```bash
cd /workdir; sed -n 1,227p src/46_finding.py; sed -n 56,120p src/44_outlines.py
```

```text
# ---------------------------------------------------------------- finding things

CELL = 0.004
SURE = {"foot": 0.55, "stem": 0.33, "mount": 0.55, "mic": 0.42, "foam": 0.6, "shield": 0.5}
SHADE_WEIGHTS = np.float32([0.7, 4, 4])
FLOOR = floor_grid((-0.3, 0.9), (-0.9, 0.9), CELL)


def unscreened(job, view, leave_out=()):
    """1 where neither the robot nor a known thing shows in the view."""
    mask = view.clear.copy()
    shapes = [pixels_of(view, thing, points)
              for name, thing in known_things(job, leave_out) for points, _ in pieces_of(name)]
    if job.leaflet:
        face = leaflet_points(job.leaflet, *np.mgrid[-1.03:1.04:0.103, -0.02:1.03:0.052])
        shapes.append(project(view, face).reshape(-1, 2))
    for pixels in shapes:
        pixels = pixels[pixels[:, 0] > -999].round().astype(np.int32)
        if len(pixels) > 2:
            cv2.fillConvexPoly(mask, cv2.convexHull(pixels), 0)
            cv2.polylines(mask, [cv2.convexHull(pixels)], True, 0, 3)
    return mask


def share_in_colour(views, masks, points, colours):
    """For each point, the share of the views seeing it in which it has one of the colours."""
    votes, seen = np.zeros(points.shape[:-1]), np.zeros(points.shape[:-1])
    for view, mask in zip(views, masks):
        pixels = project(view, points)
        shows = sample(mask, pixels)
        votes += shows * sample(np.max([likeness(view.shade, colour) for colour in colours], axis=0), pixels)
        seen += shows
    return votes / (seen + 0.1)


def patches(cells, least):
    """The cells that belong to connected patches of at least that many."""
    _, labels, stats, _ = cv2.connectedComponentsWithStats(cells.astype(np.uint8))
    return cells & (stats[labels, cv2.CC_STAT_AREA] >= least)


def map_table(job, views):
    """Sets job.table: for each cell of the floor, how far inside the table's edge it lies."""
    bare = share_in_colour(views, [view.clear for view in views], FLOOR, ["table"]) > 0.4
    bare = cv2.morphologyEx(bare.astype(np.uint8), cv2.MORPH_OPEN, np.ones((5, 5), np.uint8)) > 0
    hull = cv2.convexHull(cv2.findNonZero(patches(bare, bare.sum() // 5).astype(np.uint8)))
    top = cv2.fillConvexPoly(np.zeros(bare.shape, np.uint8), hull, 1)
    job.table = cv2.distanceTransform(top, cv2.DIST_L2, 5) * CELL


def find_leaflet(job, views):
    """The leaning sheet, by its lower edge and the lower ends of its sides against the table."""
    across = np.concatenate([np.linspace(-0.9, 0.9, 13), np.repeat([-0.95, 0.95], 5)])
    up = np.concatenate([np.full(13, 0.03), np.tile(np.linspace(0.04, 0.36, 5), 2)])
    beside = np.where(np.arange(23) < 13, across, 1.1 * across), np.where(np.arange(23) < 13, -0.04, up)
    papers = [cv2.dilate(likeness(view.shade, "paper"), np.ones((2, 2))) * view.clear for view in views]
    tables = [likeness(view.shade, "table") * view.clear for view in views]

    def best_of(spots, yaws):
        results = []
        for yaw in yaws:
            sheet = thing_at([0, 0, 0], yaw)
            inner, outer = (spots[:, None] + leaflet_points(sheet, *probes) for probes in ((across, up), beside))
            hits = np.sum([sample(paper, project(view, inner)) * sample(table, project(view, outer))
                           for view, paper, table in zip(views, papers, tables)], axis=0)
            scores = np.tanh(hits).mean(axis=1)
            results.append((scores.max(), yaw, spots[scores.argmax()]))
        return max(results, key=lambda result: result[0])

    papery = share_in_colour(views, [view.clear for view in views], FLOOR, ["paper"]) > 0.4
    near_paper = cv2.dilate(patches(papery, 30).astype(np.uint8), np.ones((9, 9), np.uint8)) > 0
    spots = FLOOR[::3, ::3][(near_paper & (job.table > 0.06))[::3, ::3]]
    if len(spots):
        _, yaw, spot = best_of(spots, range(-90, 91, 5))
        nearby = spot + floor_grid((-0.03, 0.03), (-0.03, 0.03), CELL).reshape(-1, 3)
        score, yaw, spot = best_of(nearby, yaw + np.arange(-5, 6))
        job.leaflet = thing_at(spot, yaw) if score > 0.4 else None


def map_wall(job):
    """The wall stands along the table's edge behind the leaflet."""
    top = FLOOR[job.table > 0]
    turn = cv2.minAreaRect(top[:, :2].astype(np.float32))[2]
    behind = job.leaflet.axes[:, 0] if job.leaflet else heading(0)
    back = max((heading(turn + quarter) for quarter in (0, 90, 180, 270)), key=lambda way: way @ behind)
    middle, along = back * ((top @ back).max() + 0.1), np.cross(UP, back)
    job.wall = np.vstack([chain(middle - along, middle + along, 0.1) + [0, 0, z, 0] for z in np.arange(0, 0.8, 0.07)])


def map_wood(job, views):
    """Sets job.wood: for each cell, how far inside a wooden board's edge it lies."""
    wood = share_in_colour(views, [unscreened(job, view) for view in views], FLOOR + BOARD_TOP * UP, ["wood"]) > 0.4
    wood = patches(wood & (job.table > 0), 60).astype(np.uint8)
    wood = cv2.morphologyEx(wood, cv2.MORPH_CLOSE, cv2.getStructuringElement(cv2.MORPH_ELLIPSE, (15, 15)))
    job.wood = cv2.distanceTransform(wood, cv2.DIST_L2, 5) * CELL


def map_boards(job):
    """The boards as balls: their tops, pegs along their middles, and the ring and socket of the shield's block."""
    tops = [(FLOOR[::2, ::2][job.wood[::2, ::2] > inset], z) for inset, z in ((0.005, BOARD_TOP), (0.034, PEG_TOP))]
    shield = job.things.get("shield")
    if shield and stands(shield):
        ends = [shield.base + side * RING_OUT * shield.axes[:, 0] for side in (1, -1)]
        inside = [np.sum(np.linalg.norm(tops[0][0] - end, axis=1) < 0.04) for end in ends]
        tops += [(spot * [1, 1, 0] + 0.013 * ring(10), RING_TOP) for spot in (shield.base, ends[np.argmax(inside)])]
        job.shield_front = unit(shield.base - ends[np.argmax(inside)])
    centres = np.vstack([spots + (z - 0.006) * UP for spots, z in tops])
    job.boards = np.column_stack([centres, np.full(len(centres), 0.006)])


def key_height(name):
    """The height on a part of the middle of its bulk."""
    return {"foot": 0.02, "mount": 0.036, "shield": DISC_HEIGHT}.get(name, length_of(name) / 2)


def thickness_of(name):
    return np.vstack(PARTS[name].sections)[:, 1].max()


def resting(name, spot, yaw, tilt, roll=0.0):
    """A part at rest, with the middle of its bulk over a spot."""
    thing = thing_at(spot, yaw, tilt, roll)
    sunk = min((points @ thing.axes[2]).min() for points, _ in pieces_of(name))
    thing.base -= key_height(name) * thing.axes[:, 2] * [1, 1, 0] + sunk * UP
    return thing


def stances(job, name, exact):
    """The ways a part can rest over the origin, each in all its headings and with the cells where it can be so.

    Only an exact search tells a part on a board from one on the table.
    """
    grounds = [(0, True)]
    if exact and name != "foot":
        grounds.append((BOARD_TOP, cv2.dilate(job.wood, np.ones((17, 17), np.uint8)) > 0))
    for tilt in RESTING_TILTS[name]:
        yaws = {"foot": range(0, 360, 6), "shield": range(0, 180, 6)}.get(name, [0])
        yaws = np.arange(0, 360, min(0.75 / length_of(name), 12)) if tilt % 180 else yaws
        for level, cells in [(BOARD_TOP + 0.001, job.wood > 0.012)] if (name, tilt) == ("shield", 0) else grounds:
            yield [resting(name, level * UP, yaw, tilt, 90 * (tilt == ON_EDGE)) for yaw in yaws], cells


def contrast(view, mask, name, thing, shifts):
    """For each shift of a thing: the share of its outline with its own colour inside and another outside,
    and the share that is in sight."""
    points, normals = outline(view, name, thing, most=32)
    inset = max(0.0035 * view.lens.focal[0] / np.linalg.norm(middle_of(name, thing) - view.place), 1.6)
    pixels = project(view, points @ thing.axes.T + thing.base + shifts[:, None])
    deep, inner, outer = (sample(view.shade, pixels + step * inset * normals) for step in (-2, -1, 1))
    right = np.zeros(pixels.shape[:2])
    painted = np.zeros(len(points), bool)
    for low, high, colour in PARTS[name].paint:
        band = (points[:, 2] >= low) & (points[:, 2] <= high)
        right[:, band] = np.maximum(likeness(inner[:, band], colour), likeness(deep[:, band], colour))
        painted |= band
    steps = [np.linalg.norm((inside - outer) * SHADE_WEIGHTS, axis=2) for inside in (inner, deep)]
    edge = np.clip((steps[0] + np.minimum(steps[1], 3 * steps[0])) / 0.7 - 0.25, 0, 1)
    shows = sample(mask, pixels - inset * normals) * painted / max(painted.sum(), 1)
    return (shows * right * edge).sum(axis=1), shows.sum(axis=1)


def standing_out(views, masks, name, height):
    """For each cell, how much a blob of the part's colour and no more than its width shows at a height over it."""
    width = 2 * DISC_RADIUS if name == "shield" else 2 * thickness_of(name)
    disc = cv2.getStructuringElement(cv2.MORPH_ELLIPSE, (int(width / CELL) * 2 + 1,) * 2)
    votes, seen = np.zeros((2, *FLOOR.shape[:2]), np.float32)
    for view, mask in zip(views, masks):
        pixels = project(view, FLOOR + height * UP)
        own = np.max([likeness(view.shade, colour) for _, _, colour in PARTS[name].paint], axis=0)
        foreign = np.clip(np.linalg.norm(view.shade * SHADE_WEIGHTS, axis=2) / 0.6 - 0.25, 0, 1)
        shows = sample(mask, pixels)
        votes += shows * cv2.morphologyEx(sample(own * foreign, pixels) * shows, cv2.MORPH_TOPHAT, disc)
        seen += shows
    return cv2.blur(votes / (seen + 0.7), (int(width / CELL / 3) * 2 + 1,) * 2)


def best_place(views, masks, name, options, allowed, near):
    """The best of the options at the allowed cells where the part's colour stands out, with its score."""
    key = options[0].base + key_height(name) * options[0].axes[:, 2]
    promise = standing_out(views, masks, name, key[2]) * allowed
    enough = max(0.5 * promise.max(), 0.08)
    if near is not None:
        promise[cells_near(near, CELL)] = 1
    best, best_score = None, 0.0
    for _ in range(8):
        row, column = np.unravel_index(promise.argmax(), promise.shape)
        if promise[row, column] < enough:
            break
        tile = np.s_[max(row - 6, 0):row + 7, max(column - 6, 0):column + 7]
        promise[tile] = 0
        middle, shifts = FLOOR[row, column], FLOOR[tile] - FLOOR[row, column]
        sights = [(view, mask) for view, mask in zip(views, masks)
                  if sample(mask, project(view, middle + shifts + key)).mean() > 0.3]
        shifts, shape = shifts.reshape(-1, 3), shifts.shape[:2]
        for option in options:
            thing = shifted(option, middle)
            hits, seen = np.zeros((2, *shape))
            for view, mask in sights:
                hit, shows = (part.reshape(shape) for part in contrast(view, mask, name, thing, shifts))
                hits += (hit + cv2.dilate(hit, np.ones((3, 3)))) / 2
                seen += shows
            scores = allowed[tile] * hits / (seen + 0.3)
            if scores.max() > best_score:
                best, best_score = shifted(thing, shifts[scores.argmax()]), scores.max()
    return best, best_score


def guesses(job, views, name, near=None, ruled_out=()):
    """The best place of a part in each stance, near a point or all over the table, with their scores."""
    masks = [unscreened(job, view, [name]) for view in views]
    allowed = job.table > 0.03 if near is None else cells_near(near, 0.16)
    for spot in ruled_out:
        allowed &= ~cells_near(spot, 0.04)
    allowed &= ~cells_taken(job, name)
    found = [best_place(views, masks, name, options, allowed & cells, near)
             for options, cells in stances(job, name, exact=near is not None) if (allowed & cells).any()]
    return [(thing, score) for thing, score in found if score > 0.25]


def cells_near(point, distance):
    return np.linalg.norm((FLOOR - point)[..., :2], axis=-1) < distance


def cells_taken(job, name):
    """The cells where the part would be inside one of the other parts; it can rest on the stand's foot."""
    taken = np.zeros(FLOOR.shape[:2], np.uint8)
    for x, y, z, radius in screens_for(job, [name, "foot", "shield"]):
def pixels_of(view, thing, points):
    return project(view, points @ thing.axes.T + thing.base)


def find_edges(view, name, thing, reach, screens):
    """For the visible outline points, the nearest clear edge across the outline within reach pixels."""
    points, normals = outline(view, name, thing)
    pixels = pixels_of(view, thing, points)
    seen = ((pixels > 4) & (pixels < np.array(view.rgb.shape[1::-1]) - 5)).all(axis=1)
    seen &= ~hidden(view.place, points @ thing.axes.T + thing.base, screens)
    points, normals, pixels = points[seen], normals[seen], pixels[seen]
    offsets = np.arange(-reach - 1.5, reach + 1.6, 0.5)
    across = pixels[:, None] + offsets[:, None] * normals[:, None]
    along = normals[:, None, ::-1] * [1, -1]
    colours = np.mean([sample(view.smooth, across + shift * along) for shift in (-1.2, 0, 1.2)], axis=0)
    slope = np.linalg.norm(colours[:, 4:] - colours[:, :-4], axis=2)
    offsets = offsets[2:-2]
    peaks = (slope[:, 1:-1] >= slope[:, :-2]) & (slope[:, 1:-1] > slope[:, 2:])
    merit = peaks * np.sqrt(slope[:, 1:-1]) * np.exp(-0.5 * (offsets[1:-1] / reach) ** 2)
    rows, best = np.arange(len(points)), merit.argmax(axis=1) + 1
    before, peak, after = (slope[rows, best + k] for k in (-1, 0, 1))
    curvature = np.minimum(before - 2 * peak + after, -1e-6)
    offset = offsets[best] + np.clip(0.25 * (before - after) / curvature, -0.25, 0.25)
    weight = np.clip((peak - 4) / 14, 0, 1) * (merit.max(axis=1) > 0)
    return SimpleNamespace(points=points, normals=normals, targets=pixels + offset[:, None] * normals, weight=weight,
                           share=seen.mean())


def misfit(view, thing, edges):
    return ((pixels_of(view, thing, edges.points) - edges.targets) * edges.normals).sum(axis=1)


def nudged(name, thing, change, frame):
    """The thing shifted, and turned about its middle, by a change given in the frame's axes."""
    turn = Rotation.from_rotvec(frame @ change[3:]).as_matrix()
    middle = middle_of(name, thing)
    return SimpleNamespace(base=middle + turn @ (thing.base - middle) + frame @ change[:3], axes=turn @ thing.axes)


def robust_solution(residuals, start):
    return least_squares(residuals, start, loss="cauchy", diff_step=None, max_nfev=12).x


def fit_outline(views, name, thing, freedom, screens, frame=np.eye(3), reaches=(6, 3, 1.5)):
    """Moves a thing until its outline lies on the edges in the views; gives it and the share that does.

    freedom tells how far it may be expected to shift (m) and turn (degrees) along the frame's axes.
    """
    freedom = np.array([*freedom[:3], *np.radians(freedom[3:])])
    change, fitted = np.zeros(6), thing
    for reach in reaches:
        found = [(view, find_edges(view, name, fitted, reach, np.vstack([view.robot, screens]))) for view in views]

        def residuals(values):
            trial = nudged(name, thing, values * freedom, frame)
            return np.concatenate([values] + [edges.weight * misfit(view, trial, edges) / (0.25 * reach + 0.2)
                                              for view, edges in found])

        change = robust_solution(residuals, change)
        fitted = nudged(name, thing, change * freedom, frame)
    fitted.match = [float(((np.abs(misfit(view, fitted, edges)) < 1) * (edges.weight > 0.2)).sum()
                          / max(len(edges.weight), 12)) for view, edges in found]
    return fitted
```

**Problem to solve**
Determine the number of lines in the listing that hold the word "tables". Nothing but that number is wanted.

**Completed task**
2